後置修飾は日本語の文法には存在しませんが、英語では頻繁に登場する重要な名詞チャンクの構成要素です。一見複雑な構成の英文も、文の要素を解剖してみれば長い後置修飾が名詞にくっついているだけだったりします。日本語にはない修飾方法なので、はじめは使い勝手が悪いかもしれませんが、いったん慣れてしまえば「これが日本語にもあったら便利なのに」と思えるほどになります。なぜなら後置修飾には、「文章の大枠の構造が崩れにくい」という利点があるからです。

1. 聞き手・読み手:「大切な文要素が見つけやすい」

「赤い傘を持ち黄色い帽子をかぶって遊んでいる小さな男の子という日本語のフレーズを使うことを考えてみましょう。「男の子」という名詞にかかる修飾詞はすべてこの名詞の前に置かれ、結果として核である名詞が登場するのはフレーズの最後となっています。このようなフレーズを文章内で使うと、文の構成要素である核名詞が見わけにくくなる場合があります。

たとえば「私の子供は、あの男の子です。」というシンプルな構造の文でも、長い修飾詞のついた名詞句を補語「男の子」の部分に当てはめると「私の子供は、あの赤い傘を持ち黄色い帽子をかぶって遊んでいる小さな男の子です。」のように、主語と補語である「男の子」がかなり離れてしまい、結果として聞き手や読み手にとって、文の構造がわかりにくくなってしまいます。

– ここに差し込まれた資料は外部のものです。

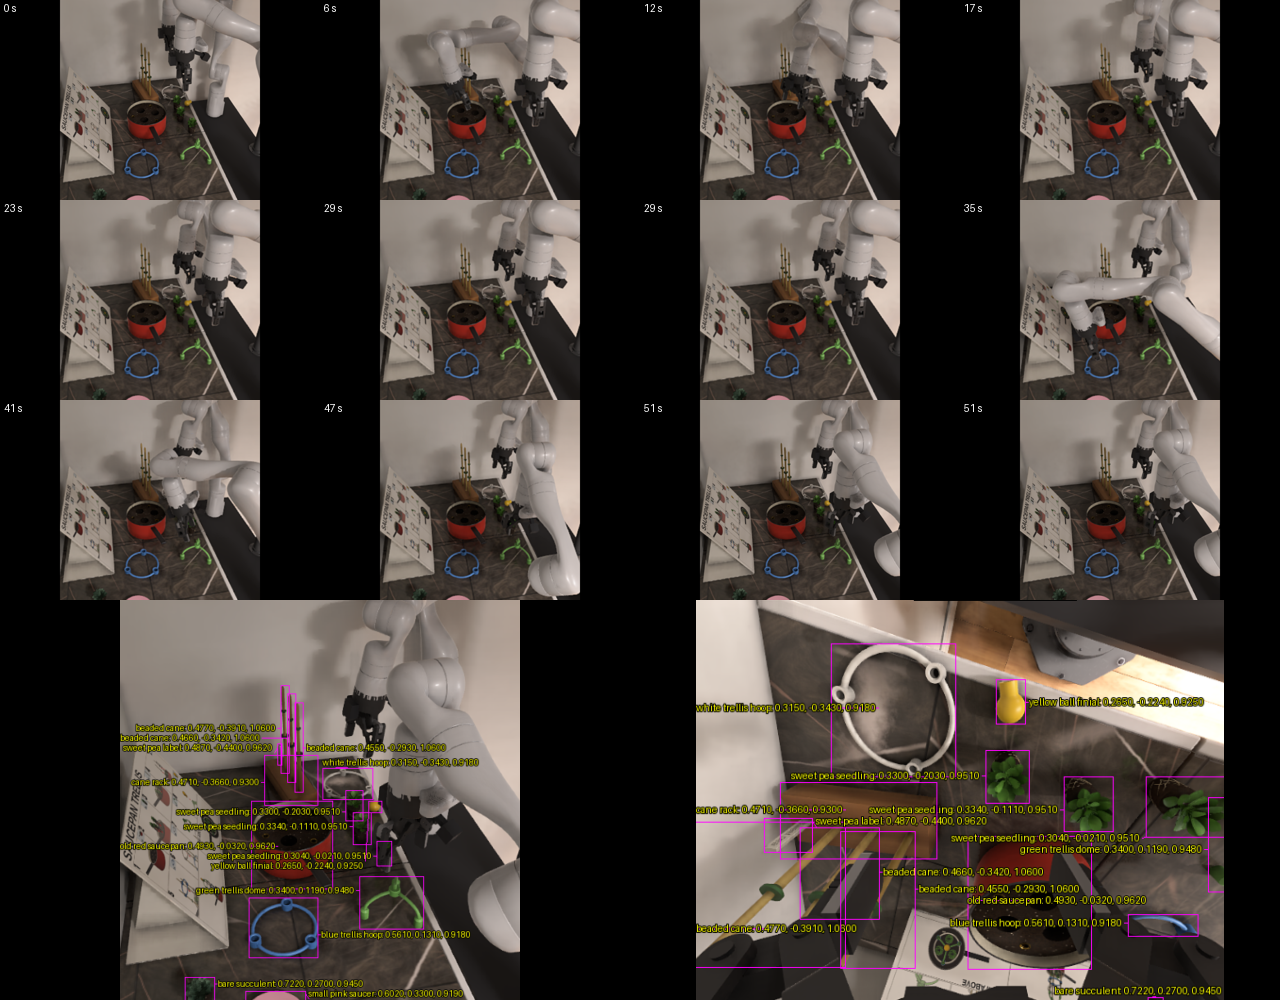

同じ意味のフレーズを、今度は英語で表現してみます。核となる名詞は "a boy" です。「小さい」という意味の形容詞 little は、前置修飾とするほうが自然ですが、それ以外はすべて後置修飾として、核名詞の後に続くので、"a little boy who is playing in a yellow hat with a red umbrella in his hand" のようなフレーズとなります。このフレーズでは、核となる名詞が比較的前のほうで登場します。 文章にはめ込んでも、"My son is that little boy who is playing in a yellow hat with a red umbrella in his hand." のように、主語と補語の距離がそれほど空かないので、文構造が比較的わかりやすく保たれています。

2. 話し手・書き手:「微細な情報は後から追加すればよい」

名詞の前で詳しく説明しようとするあまり、結局何を修飾しようとしているのかわからなくなってしまうことがありませんか?細かい説明は後置修飾を使って追加していけばいい、という考えでいれば、大切な情報を思いついたときにとりあえず言って(書いて)しまえるので、これから作ろうとしている文の構造を見失いにくくなります。また、「大切な核の情報(名詞)」+「詳細情報」+…とパターンは、小さな英語をつなげていくチャンキングそのものですので、この後置修飾をうまくつないでいけることがスピーキング能力の向上につながります。

たとえば、上記の "that little boy who is playing in a yellow hat with a red umbrella in his hand" という名詞チャンクでは、 "that little boy" (あの小さな男の子)というコア的情報がまず小さな思考の塊として発話されます。そしてこのコア情報のあとから、順に "who is playing" (遊んでいる)、"in a yellow hat" (黄色い帽子をかぶって)、"with a red umbrella in his hand" (手に赤い傘を持って)といった、小さな後置修飾の塊をつないでいきます。(右上の絵のように、機関車の連結を想像してください。)これらの修飾句の順序はある程度柔軟なので、思考の順番のままに追加していくような形になります。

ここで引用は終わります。